Although most news stories about FIRST STEP feature the “unlikely allies” from across the political and ideological spectrum that supported this bill, such language downplays the many years of tireless effort organizations on the left and right have put into bipartisan reform. Previous efforts have come up short, in one instance painfully close to the finish line, so the relief and elation many advocates are expressing are well-earned. While Cato policy precludes its scholars from endorsing legislation, my most sincere congratulations to the many organizations and individuals who fought so hard to make yesterday’s passage happen.


All that said, the FIRST STEP Act is aptly named because it only serves a small segment of the nation’s incarcerated population and thus cannot be the endpoint in the ongoing struggle for criminal justice reform. The United States holds over two million people in jails and prisons, mostly at the state and local levels. To the eligible prisoners who will be affected by FIRST STEP, the law may be a godsend, but for the vast majority of inmates, nothing will change when the president signs the bill into law. Taking nothing away from the achievements of FIRST STEP’s proponents, so much more needs to be done at every level of our criminal and carceral system.
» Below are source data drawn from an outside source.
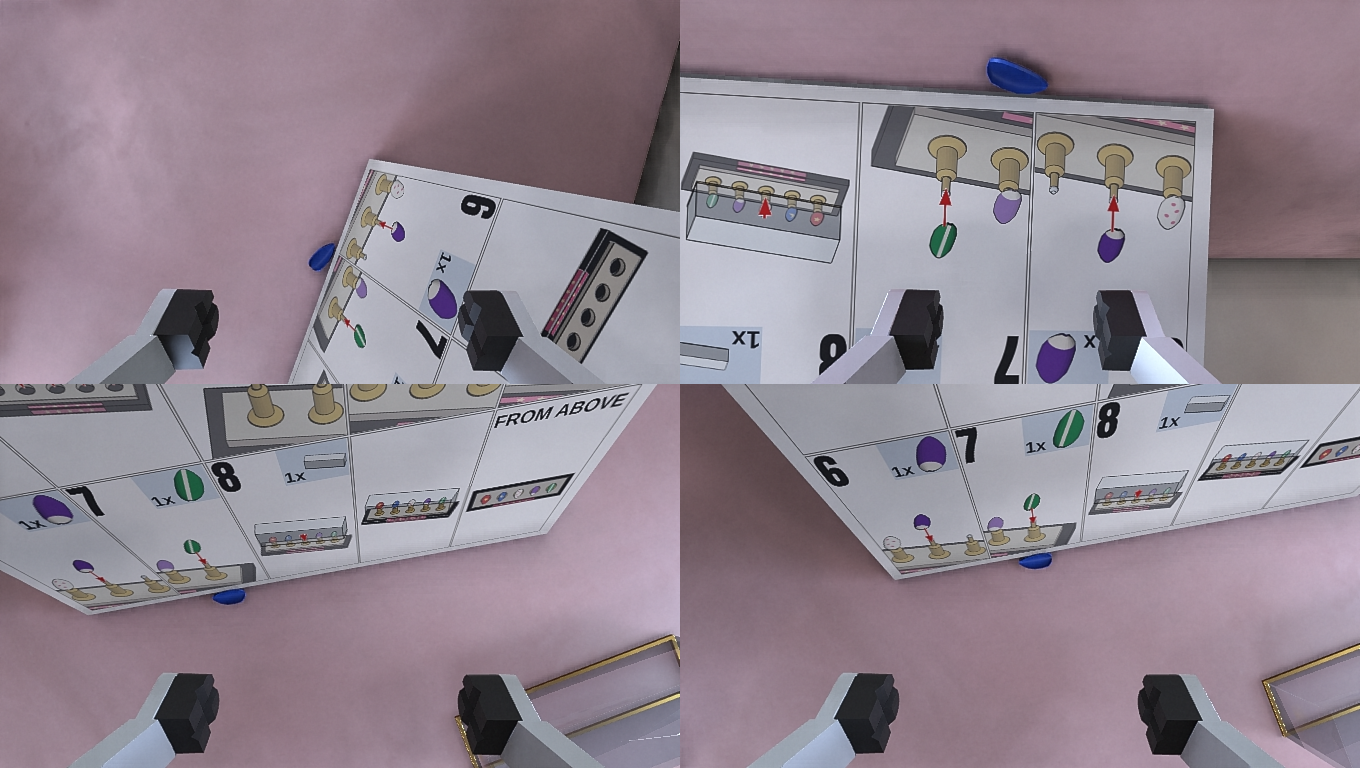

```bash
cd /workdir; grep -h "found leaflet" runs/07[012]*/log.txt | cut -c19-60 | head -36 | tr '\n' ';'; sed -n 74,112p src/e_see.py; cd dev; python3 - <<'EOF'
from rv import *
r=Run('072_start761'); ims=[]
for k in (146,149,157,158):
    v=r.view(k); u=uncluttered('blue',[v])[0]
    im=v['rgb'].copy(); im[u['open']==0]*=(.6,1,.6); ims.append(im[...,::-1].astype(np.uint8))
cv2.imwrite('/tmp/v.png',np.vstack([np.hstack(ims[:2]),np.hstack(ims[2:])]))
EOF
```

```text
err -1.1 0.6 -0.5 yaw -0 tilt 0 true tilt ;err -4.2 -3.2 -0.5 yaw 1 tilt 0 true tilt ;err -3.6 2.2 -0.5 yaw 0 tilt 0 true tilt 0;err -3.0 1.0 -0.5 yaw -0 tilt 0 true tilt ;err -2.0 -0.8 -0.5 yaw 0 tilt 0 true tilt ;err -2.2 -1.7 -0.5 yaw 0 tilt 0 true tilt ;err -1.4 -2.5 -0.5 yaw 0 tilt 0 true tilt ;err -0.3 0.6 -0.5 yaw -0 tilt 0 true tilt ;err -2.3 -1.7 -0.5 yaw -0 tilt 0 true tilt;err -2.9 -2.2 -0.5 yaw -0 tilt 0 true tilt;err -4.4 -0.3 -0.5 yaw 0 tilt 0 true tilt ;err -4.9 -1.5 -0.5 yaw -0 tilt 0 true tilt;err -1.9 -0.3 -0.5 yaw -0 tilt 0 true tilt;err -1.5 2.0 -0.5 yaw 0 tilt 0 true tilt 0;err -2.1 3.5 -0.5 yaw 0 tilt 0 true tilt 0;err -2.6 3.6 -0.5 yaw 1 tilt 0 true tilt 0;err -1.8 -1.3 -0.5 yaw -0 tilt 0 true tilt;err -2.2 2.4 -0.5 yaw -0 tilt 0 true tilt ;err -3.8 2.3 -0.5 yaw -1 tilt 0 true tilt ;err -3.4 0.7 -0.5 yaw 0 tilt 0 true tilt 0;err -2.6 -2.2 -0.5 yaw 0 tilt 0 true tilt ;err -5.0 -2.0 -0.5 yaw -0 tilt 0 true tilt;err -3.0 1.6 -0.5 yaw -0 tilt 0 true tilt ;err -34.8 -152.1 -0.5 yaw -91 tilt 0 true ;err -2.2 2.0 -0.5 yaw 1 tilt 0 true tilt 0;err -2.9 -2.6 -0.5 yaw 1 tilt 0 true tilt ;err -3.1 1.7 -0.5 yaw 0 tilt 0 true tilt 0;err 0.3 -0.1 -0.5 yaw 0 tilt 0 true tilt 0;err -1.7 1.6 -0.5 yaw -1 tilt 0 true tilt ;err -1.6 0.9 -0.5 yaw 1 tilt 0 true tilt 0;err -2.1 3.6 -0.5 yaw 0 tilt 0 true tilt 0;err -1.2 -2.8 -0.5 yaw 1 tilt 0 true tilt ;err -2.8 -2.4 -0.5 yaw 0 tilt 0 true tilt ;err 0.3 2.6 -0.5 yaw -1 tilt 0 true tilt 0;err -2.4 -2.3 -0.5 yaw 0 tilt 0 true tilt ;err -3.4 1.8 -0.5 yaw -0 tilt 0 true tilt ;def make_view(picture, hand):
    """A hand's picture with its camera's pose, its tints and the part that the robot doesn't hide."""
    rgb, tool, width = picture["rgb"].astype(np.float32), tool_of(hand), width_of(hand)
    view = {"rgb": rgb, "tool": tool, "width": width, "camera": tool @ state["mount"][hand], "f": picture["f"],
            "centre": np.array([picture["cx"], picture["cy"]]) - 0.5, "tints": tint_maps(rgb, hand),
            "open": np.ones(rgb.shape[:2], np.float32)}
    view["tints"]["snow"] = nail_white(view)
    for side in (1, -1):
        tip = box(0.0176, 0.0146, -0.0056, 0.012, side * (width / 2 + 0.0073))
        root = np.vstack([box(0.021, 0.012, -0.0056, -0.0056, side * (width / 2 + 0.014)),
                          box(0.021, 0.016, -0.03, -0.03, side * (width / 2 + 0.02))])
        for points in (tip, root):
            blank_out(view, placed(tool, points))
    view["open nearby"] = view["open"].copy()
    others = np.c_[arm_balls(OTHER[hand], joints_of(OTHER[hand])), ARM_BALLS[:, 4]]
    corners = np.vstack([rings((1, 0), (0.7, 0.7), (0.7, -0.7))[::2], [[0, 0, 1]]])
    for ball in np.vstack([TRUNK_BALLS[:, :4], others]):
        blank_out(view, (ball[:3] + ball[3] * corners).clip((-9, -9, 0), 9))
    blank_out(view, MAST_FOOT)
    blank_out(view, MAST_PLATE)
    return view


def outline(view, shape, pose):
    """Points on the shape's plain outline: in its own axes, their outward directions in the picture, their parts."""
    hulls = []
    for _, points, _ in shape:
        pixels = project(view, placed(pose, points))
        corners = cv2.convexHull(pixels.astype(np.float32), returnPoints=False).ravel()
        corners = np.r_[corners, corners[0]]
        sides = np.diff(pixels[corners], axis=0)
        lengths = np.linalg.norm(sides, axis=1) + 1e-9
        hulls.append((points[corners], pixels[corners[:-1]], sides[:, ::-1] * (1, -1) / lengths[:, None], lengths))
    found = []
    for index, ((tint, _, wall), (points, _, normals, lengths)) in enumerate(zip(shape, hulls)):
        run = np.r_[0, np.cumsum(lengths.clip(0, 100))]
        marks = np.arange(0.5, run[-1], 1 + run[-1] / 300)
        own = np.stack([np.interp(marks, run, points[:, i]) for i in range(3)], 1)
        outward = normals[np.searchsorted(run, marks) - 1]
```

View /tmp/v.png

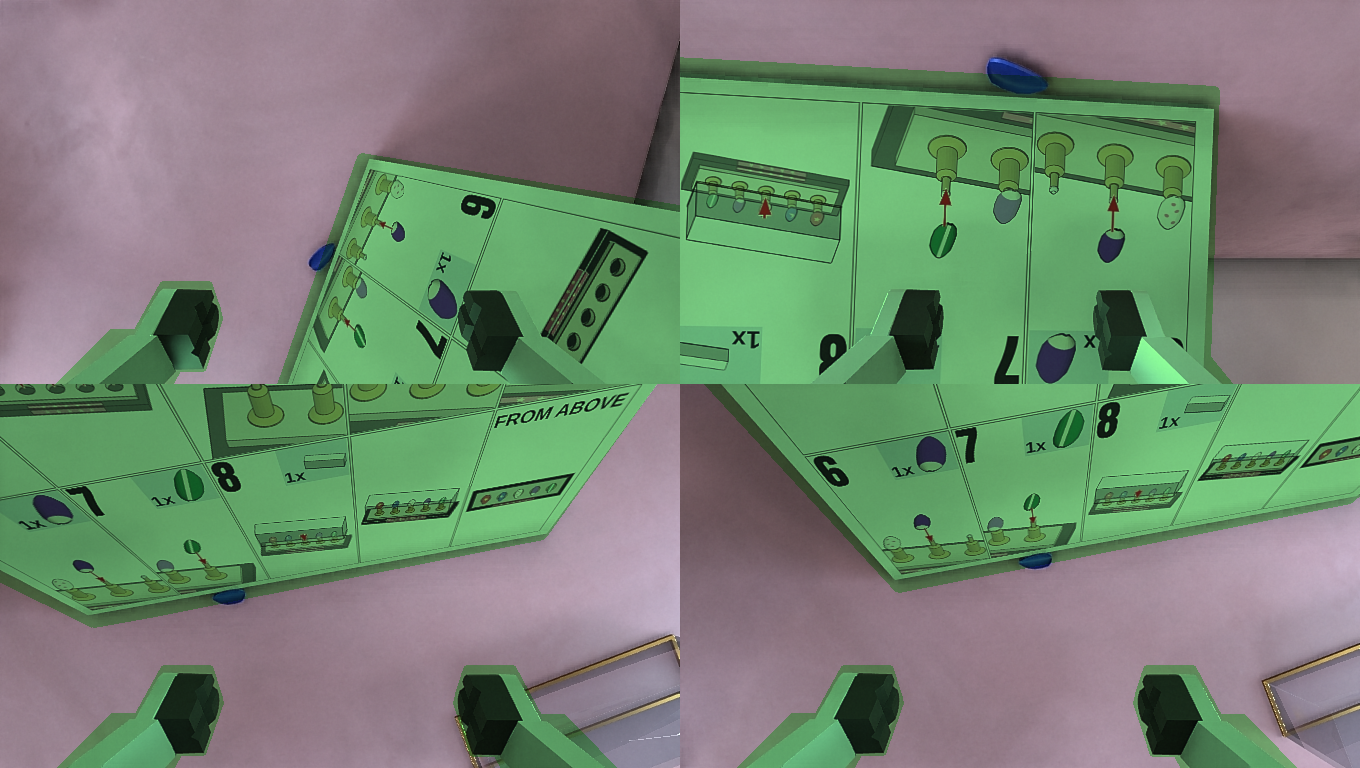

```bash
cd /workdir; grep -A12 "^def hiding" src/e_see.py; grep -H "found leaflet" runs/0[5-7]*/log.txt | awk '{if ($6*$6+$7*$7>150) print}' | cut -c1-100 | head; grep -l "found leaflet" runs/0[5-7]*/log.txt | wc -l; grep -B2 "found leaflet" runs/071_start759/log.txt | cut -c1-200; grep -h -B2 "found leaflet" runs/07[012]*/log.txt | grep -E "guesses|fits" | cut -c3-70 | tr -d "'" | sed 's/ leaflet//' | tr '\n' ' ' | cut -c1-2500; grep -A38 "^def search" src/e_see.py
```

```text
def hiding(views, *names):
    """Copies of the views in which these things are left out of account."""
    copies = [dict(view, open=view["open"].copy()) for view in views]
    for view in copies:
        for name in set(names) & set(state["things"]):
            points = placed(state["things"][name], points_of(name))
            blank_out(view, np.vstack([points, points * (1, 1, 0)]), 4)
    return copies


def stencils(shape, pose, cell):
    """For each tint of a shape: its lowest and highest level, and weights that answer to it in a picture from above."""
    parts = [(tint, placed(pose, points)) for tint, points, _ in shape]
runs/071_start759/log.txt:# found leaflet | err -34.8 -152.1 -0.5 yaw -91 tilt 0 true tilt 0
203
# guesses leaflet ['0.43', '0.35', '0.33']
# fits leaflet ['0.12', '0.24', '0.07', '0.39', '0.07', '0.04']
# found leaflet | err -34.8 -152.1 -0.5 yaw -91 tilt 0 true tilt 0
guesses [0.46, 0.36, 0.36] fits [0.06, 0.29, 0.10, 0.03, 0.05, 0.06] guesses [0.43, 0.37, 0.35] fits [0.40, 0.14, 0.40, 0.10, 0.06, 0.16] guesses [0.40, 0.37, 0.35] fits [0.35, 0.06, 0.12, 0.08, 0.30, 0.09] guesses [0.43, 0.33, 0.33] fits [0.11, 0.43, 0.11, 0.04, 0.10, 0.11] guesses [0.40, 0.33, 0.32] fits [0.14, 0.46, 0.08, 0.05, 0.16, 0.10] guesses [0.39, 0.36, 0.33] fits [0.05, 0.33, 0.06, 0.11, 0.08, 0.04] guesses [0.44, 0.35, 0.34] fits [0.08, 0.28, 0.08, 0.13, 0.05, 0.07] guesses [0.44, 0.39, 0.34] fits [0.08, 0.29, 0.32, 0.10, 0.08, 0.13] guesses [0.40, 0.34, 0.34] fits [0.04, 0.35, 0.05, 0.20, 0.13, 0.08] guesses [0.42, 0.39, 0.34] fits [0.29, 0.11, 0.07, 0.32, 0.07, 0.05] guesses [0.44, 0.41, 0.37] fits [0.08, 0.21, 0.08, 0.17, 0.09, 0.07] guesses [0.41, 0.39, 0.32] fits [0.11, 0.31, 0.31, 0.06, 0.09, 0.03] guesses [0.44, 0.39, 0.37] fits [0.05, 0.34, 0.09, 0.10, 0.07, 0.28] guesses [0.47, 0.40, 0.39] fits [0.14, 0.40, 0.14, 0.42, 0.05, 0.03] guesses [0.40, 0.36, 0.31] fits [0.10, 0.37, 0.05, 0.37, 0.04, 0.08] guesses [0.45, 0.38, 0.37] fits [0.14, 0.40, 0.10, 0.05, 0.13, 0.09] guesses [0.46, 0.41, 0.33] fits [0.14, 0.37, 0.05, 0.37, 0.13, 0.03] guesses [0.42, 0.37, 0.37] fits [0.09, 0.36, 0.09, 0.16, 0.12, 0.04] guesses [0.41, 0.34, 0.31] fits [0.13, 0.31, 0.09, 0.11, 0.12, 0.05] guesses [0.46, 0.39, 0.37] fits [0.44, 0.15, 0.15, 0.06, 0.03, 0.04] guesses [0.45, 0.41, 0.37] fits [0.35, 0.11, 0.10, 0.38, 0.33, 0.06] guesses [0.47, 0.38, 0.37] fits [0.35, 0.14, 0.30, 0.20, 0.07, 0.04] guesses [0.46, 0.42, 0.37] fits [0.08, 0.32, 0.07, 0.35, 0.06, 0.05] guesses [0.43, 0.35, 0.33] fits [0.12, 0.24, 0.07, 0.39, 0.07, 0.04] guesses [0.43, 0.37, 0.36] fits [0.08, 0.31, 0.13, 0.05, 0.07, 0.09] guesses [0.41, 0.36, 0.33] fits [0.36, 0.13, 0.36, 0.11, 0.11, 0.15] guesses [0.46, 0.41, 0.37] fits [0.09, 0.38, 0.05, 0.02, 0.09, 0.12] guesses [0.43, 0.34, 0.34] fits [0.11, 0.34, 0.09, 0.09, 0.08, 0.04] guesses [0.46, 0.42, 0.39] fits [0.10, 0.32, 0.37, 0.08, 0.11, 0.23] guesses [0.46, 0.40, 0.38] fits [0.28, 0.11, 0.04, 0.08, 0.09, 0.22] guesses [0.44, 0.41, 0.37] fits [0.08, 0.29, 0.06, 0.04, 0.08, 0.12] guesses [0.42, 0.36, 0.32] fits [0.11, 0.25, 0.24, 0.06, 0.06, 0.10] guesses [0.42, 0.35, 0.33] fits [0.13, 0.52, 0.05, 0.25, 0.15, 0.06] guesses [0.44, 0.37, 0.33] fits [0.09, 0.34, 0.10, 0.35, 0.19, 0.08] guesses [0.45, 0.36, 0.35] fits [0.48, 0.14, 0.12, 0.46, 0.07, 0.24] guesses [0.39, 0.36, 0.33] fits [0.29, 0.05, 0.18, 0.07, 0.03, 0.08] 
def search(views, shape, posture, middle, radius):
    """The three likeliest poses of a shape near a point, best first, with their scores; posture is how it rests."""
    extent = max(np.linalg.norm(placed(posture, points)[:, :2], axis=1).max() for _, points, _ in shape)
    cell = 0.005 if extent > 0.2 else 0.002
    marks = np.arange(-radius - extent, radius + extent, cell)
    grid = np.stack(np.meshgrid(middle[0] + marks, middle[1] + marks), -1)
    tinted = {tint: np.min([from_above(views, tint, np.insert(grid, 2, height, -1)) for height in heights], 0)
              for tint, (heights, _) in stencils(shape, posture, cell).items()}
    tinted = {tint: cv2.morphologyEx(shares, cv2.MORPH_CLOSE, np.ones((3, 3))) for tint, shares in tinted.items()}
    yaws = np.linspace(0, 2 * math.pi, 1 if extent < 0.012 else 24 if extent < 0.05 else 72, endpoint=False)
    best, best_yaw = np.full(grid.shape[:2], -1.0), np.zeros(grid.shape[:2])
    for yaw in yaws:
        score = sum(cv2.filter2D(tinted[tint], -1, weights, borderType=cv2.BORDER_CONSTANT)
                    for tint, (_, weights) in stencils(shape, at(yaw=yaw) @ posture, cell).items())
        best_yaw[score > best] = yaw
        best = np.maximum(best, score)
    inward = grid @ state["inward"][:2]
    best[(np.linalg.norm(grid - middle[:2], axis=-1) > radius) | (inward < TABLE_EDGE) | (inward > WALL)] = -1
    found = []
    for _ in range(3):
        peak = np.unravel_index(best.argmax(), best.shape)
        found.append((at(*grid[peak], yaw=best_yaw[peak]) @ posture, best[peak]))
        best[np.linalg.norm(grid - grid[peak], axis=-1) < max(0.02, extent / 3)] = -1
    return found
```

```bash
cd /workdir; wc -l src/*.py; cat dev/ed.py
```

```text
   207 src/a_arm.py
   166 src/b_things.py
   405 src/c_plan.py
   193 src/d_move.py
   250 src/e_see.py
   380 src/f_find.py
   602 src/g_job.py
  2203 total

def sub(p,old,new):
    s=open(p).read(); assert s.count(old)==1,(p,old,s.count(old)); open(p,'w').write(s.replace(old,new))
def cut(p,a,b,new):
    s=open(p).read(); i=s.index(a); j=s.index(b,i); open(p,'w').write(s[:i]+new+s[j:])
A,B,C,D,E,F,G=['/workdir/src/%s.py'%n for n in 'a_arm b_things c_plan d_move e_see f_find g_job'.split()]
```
Law enforcement officers continue to harass and over-police neighborhoods, bringing more people into the correctional system than need to be there in the first place. Prosecutors overcharge and over-sentence offenders, particularly those that exercise their constitutional rights to jury trials. Judges are still hamstrung by mandatory minimum sentencing laws that remove discretion and mercy in favor of punishment that may do more damage than good to the community.


Again, congratulations to our friends on the left, the right, and those in between who worked so hard to pass FIRST STEP. Cato is already working with some of these organizations on the next steps to making our criminal system fairer and less punitive.